Prof. Aprinus  Salam dalam akhir pembahasanya menjelaskan Sosiologi sastra lebih sempit lingkunganya dibandingkan dengan teori sosial sastra, meskipun dalam dalam buku Dr Ahyar Anwar tidak mengungkapkan dengan lebih rinci perbedaan dan kemudian bagaimana hubungan keduanya, pada bagian awal dalam Buku Teori Sosial Sastra yang ditulis Dr Ahyar Anwar “Teori sosial sastra memiliki cakupan historis yang jauh lebih luas dibandingkan dengan teori sosiologi sastra”, Keterangan Dr Ahyar Anwar Ini menurut Prof.
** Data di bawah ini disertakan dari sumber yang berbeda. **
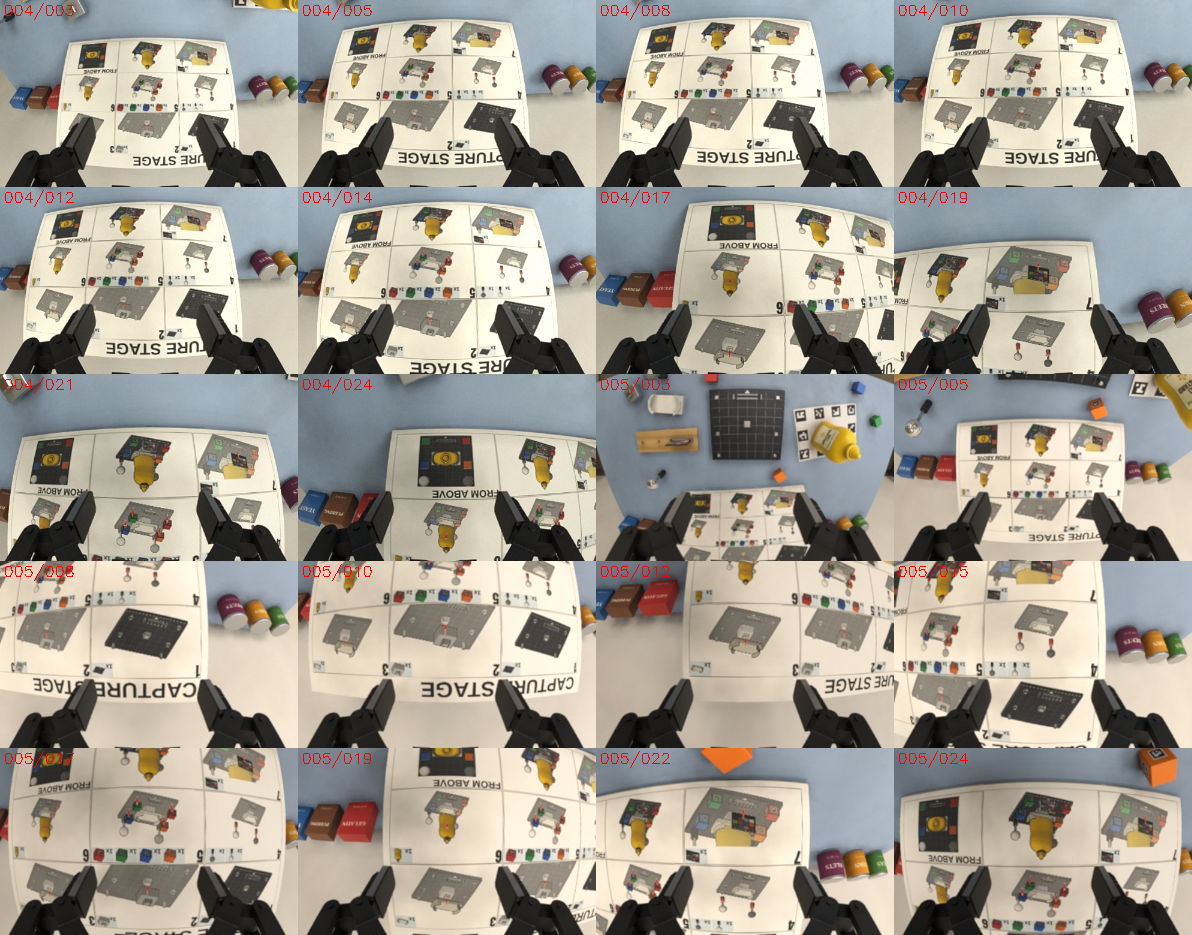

Aprinus Salam menjelaskan satu aspek perbedaan dari dua ilmu itu, yang pertama karena bersumber dan berkembang seiring dengan ilmu filsafat maka dapat dipastikan lebih tua secara historis, sementara sosiologi sastra merupakan ilmu yang masih sangat muda. Dan diakhir makalahnya Prof. Aprinus Salam menyarankan kepada murid-murid Dr Ahyar Anwar perlu mengeksplorasi lebih jauh perbedaan tersebut, mencermati dan mendudukkan keduanya dalam posisi yang pas.

Sedangkan Dr Ery Iswari dalam makalahnya Relasitas Komplementer dan resiprokar dalam budaya Makassar : Rerfleksi realitas berbasis Folktale (Cerita Rakyat). Mempresentasikan karya sastra dengan mengambil sunjek pada Laki-laki dan Perempuan dalam budaya Makassar. Dia juga mengutip salah satu penggalan kalimat dalam karya Dr Ahyar Anwar dalam Buku Kisah tak Berwajah (2009) :

"Aku hanya suka dengan kisah-kisah yang kau kirimkan pada angin di setiap malam yang menyusuri pantai, lalu menari di antara ombak,gelombang dan memecah samudera, dan singgah dari  antara pelabuhan demi pelabuhan. Tapi, setiap ombak menulis kisah pada pasir pantai, akan datang ombak lain untuk segera menghapusnya, agar ada kesempatan untuk kisah lain dituliskan”.

Sementara Irfan Palippui, dalam pembahasanya cukup membingunkan bagi saya pribadi, tapi yang berhasil saya tangkap dalam sesih tanyajawab, dimana dari salam satu pertanyaan peserta mengenai fenomena Mahasiswa pada saat ini, dimana aksi anarkis pada saat menyalurkan aspirasinya dijalan cenderung anarkis, Irfan Palippui menganggap bahwa dalam menjalankan aksi menyalurkan aspirasi dijalan  mereka seperti Histeria, mereka menyakiti dirinya sendiri, mengalami keterasingan sementara dalam hidupnya, dan menemukan kenikmatan di dalamnya. Dan diakhir jawabanya dia melemparkan sebuah tanda tanya bagi saya yakni “Skandal akan tetap hidup dan dapat mempengaruhi hidup”. Terakhir Aslan Abidin, saya tidak begitu memperhatikan, karena kebetulan saya keluar ruangan untuk menghisap sebatang rokok.